Miami Marlins – No. 90
- Pitcher
- Born: October 16, 2001 (age 24) Weatherford, Oklahoma, U.S.
- Bats: LeftThrows: Left

MLB debut
- May 6, 2026, for the Miami Marlins

MLB statistics (through 2026 season)
- Win–loss record: 2–0
- Earned run average: 3.77
- Strikeouts: 29
- Stats at Baseball Reference

Teams
- Miami Marlins (2026–present);

= Dax Fulton =

American baseball player (born 2001)

Daxton James Fulton (born October 16, 2001) is an American professional baseball pitcher for the Miami Marlins of Major League Baseball (MLB). He made his MLB debut in 2026.

== Amateur career ==
Fulton went to Mustang High School in Mustang, Oklahoma, where he played baseball. He hit to a .427 batting average in his junior season. He tore a ligament in his pitching elbow at the end of his junior season of high school and opted to undergo Tommy John surgery, which made him miss his senior season. He committed to Vanderbilt to play college baseball on September 22, 2017, but he flipped his commitment to Oklahoma on October 3, 2019.

== Professional career ==
Fulton was drafted in the second round with the 40th overall pick in the 2020 Major League Baseball draft. Fulton signed for a $2.4 million signing bonus on July 20, 2020.

Fulton did not play in a game in 2020 due to the cancellation of the minor league season because of the COVID-19 pandemic. He made his professional debut in 2021 with the Jupiter Hammerheads and the Beloit Sky Carp, appearing in twenty games (19 starts) and going 2–5 with a 4.60 ERA and 84 strikeouts over 78 1/3 innings. He opened the 2022 season back with Beloit. After posting a 4.07 ERA across 20 starts, Fulton was promoted to the Double-A Pensacola Blue Wahoos in August. In four games for Pensacola, he registered a 2.57 ERA with 30 strikeouts in 21 innings of work.

Fulton returned to Pensacola to begin the 2023 season, making 7 appearances (6 starts) and logging a 2–4 record and 5.18 ERA with 39 strikeouts in 33 innings pitched. On June 13, 2023, it was announced that Fulton would undergo season-ending surgery to repair the ulnar collateral ligament in his left elbow.

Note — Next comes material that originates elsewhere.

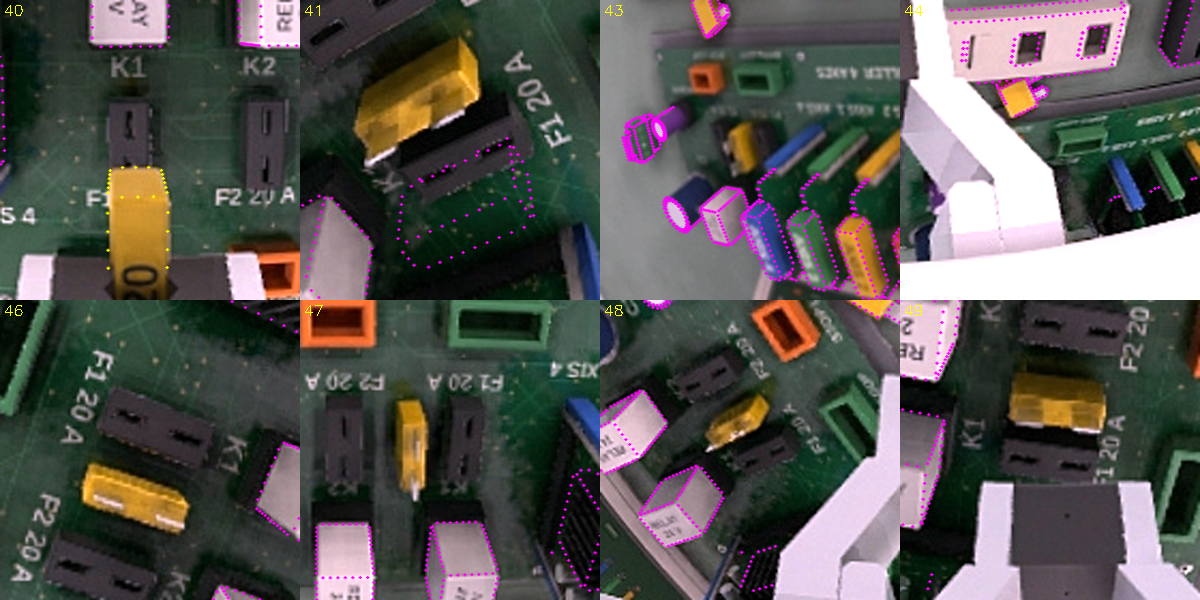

Fulton did not appear for the organization in 2024 as he continued to rehab from injury. Following the season, the Marlins added Fulton to their 40-man roster to protect him from the Rule 5 draft. Fulton was optioned to Double-A Pensacola to begin the 2025 season. He made 23 appearances (22 starts) split between Pensacola and the Triple-A Jacksonville Jumbo Shrimp, accumulating a 5–11 record and 5.38 ERA with 115 strikeouts across 103 2/3 innings pitched.

Fulton was optioned to Triple-A Jacksonville to begin the 2026 season. On May 6, 2026, Fulton was promoted to the major leagues for the first time. Fulton made his MLB debut later that day, appearing in relief and pitching four innings while allowing two runs and recording three strikeouts.